Score : $900$ points

Problem Statement

Snuke found a blackboard with nothing written on it.

He will do $N$ operations on this blackboard. In the $i$-th operation, he chooses an integer between $1$ and $a_i$ (inclusive) and writes it on the blackboard.

After $N$ integers are written on the blackboard, Taro The First and Jiro The Second will play a game using it. In the game, the two alternately do the operation below, with Taro The First going first.

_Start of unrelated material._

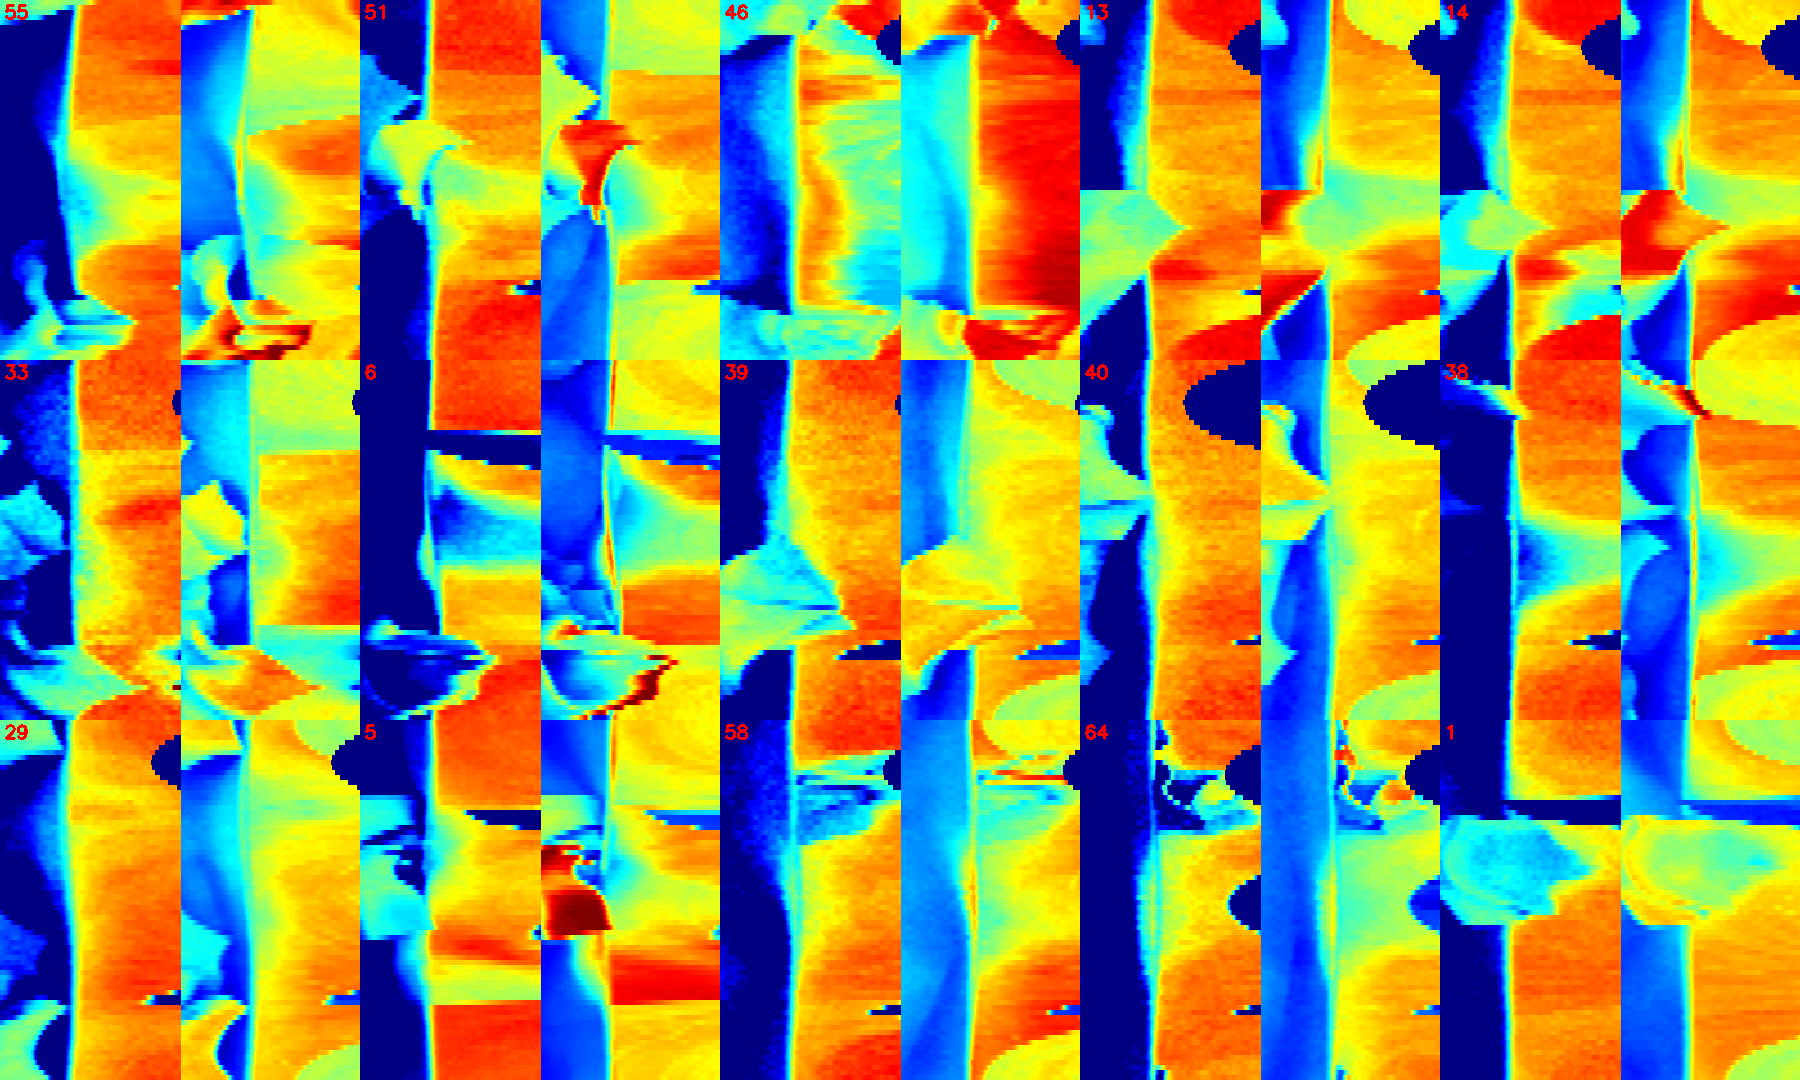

• Let $X$ be the largest integer written on the blackboard.- If $X=0$, the current player wins and the game ends.
• If $X=0$, the current player wins and the game ends.
• Choose an integer $m$ between $1$ and $X$ (inclusive).
• Replace each of the $N$ integers written on the blackboard with its remainder when divided by $m$.

There are $\prod_{i=1}^{N}a_i$ ways for Snuke to write numbers on the blackboard. Find the number of ways among them that will result in Taro The First's win if both players play optimally, modulo $998244353$.

Constraints

• All values in input are integers.
• $1 \leq N \leq 200$
• $1 \leq a_i \leq 200$

Input

Input is given from Standard Input in the following format:

$N$

$a_1$ $a_2$ $\cdots$ $a_N$

Output

Print the number of ways to write integers that will result in Taro The First's win if both players play optimally, modulo $998244353$.

1
3

1

• Taro The First will win only if Snuke writes $3$.
• Otherwise, Taro The First can only play a move that makes the integer on the blackboard $0$.

2
5 10

47

20
200 200 200 200 200 200 200 200 200 200 200 200 200 200 200 200 200 200 200 200

273710435

• Be sure to find the count modulo $998244353$.